N. 32 - L'economia dell'UmbriaAggiornamento congiunturale

Nella prima parte del 2022 l'attività economica umbra ha continuato a crescere in misura sostenuta, favorita da una domanda robusta in tutti i principali settori. Secondo l'indicatore trimestrale dell'economia regionale (ITER) elaborato dalla Banca d'Italia, nel primo semestre dell'anno il PIL dell'Umbria è cresciuto del 5,5 per cento rispetto allo stesso periodo del 2021, in linea con l'andamento registrato a livello nazionale. Il progressivo deterioramento delle condizioni di offerta e l'inflazione eccezionalmente elevata hanno tuttavia peggiorato profondamente le aspettative di imprese e famiglie e rappresentano un forte freno al futuro sviluppo del prodotto regionale.

L'indagine condotta presso le imprese industriali e dei servizi ha evidenziato una significativa crescita del fatturato nei primi nove mesi dell'anno, anche per effetto del marcato incremento dei prezzi di vendita. Nella manifattura l'espansione dell'attività produttiva e quella del fatturato hanno interessato tutti i principali comparti; come nel 2021 le esportazioni sono cresciute più intensamente rispetto a quanto osservato nel Paese. L'edilizia ha beneficiato degli incentivi fiscali connessi con le attività di ristrutturazione, del buon andamento delle compravendite e dell'avanzamento dell'attività di ricostruzione post-terremoto. Il miglioramento della situazione sanitaria ha favorito soprattutto i servizi, in particolare quelli turistici. Le presenze sono tornate su livelli simili a quelli osservati nel 2019, anche grazie alla marcata ripresa della componente straniera. L'aeroporto regionale ha fatto registrare flussi di passeggeri mai raggiunti in precedenza.

Dopo il parziale recupero dello scorso anno, l'occupazione è rimasta pressoché stabile. All'aumento del numero di lavoratori dipendenti si è contrapposta una riduzione degli autonomi. La partecipazione al mercato del lavoro è rimasta bassa e si è riflessa in un calo del tasso di disoccupazione. Le attivazioni nette di contratti alle dipendenze hanno lievemente rallentato, in particolare nei mesi estivi. Si è ridotto il saldo delle posizioni a tempo determinato; quello dei contratti a tempo indeterminato si è invece ampliato, anche per effetto delle trasformazioni di impieghi già in essere. L'elevata inflazione non si è finora trasmessa ai salari, la cui crescita risulta moderata. L'erosione del potere di acquisto, seppur mitigata da alcune misure di supporto introdotte dal Governo, si è riflessa in un rallentamento dei consumi e dei depositi bancari delle famiglie.

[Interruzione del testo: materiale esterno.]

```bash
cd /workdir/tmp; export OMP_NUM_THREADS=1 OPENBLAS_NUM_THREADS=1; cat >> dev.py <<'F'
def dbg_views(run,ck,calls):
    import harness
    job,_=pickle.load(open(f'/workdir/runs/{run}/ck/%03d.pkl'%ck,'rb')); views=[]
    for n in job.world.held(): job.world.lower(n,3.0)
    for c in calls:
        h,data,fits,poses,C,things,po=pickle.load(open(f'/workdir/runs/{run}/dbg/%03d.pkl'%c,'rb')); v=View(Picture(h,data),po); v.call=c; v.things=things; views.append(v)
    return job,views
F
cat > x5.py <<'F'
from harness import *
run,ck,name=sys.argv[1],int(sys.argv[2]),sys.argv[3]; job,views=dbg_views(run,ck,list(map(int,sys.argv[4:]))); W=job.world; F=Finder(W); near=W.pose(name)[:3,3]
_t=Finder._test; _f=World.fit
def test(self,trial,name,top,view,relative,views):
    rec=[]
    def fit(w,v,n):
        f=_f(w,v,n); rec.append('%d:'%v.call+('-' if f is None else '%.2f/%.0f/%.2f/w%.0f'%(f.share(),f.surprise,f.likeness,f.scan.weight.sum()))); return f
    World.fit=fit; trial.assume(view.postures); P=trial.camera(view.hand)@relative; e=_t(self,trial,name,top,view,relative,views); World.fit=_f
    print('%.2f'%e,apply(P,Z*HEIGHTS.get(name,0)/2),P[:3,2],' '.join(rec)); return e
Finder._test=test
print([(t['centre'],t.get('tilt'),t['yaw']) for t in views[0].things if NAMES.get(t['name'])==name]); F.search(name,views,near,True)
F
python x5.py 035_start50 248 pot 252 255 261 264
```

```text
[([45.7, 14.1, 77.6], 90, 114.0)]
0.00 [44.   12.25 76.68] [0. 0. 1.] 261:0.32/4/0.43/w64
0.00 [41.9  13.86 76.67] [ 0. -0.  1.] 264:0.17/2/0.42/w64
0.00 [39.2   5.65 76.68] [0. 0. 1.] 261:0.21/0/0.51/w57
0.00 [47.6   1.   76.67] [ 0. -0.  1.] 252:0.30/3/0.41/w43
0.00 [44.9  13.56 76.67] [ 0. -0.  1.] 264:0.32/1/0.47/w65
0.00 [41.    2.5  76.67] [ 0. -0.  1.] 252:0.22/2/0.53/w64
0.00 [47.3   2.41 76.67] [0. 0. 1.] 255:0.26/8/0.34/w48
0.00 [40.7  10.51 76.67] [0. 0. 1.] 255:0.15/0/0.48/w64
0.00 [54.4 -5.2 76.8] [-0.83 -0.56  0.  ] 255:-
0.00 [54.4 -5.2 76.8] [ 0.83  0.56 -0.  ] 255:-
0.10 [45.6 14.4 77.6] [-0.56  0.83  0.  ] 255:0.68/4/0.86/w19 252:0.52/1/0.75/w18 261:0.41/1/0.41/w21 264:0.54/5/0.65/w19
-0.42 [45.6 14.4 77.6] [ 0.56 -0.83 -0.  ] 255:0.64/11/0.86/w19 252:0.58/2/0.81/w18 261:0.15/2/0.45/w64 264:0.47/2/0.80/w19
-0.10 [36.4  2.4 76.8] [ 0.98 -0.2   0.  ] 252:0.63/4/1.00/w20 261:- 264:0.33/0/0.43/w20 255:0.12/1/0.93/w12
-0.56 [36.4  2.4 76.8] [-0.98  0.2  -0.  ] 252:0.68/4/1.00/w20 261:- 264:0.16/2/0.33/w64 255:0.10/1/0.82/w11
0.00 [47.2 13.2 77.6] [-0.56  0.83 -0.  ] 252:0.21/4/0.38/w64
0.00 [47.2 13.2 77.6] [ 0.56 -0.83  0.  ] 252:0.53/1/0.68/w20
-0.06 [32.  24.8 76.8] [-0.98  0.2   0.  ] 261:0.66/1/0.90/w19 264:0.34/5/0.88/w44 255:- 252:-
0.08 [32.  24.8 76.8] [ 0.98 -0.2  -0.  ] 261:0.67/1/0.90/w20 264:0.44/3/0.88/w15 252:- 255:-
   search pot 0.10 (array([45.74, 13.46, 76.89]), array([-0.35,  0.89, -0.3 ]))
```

I forti rincari dei beni energetici e di altri input produttivi e il permanere delle tensioni geopolitiche hanno deteriorato la fiducia di imprese e consumatori. I margini economici delle aziende si sono compressi a causa delle difficoltà di trasferire interamente sui listini i maggiori costi di produzione. La liquidità, pur rimanendo su livelli elevati, ha iniziato a risentire del crescente fabbisogno di circolante, soddisfatto dalle imprese manifatturiere di medie e grandi dimensioni anche attraverso un più ampio ricorso ai prestiti bancari.

L'accresciuta incertezza che caratterizza il contesto economico si è riflessa in un diffuso rinvio dei piani di investimento e, per le aziende più esposte ai rincari energetici, nella possibilità di sospensione parziale o totale dell'attività nei prossimi mesi. Pur in assenza di segnali di deterioramento della qualità del credito, la percezione di un maggior rischio prospettico si sta traducendo in un irrigidimento dei criteri di offerta applicati dalle banche ai nuovi prestiti, che interrompe una lunga fase accomodante.